BRCA2 rearrangements are rare genetic events. A large BRCA2 genomic insertion was recurrently observed in our participants, and we sought to characterize it at the molecular and phenotypic level.


We studied 210 high-risk breast/ovarian cancer families. Fifty-three probands were fully screened for BRCA1/2 mutations, and three of 53 had a large insertion in exon 3 of BRCA2. This finding was analyzed by polymerase chain reaction (PCR), reverse transcriptase PCR (RT-PCR), and sequencing. An additional 157 consecutive families were screened for this mutation by a three-step PCR method. Phenotype and haplotype analysis was also performed.
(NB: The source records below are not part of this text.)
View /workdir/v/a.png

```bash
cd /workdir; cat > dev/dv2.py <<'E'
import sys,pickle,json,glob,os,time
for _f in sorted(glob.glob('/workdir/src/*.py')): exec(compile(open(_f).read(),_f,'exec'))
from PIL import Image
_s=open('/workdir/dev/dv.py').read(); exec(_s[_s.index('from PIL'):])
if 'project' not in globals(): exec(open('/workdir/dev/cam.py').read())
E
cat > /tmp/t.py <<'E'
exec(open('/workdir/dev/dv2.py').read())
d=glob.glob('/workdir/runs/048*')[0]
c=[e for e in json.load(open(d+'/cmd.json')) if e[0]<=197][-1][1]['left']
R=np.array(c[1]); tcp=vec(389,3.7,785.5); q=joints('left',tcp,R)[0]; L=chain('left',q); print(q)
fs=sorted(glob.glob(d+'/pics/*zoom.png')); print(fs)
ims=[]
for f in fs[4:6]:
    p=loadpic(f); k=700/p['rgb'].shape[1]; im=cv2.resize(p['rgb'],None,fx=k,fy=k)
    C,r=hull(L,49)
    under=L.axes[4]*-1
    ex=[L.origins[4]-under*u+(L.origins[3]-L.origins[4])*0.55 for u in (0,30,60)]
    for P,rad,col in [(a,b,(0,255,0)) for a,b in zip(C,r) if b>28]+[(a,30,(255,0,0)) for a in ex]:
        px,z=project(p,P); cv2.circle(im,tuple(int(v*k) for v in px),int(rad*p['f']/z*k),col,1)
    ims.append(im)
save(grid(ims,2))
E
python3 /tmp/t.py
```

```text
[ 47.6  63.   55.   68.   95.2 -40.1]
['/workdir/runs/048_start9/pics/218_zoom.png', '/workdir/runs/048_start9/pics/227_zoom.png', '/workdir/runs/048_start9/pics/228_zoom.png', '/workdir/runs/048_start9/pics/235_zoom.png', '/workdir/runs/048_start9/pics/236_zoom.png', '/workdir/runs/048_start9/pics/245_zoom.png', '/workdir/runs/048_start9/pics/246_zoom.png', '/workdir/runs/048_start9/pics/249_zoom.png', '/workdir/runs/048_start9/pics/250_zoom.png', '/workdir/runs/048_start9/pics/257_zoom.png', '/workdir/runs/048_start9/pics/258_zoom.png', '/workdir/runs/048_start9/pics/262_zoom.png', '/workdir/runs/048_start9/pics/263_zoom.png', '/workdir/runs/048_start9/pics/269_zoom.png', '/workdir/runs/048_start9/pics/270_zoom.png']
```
Sixteen BRCA mutations were observed in 19 of 53 patients (36% detection rate). A recurrent Alu motif insertion in position c.156_157 was observed after sequencing of an abnormal fragment obtained after the amplification of BRCA2 exon 3. RT-PCR revealed exon 3 skipping. Screening of this rearrangement identified 14 additional families (out of 157). In total, 17 (8%) of 210 high-risk families ascertained in our clinic were positive for this mutation. Segregation of a common haplotype (from D13S260 to D13S1695) confirmed a common origin, estimated to have occurred 2,400 to 2,600 years ago. The following four cancer phenotypes were observed in the 17 positive families: female breast (n = 9), male breast (n = 4), breast/ovarian (n = 2), and heterogeneous (n = 2). Male breast cancer was more frequently observed in c.156_157insAlu-positive families compared with negative families (23% v 12%, respectively), and 33% of all male breast cancer families with an identified BRCA mutation were c.156_157insAlu positive.


c.156_157insAlu is a founder mutation of Portuguese origin and is the most frequent BRCA2 rearrangement described to date.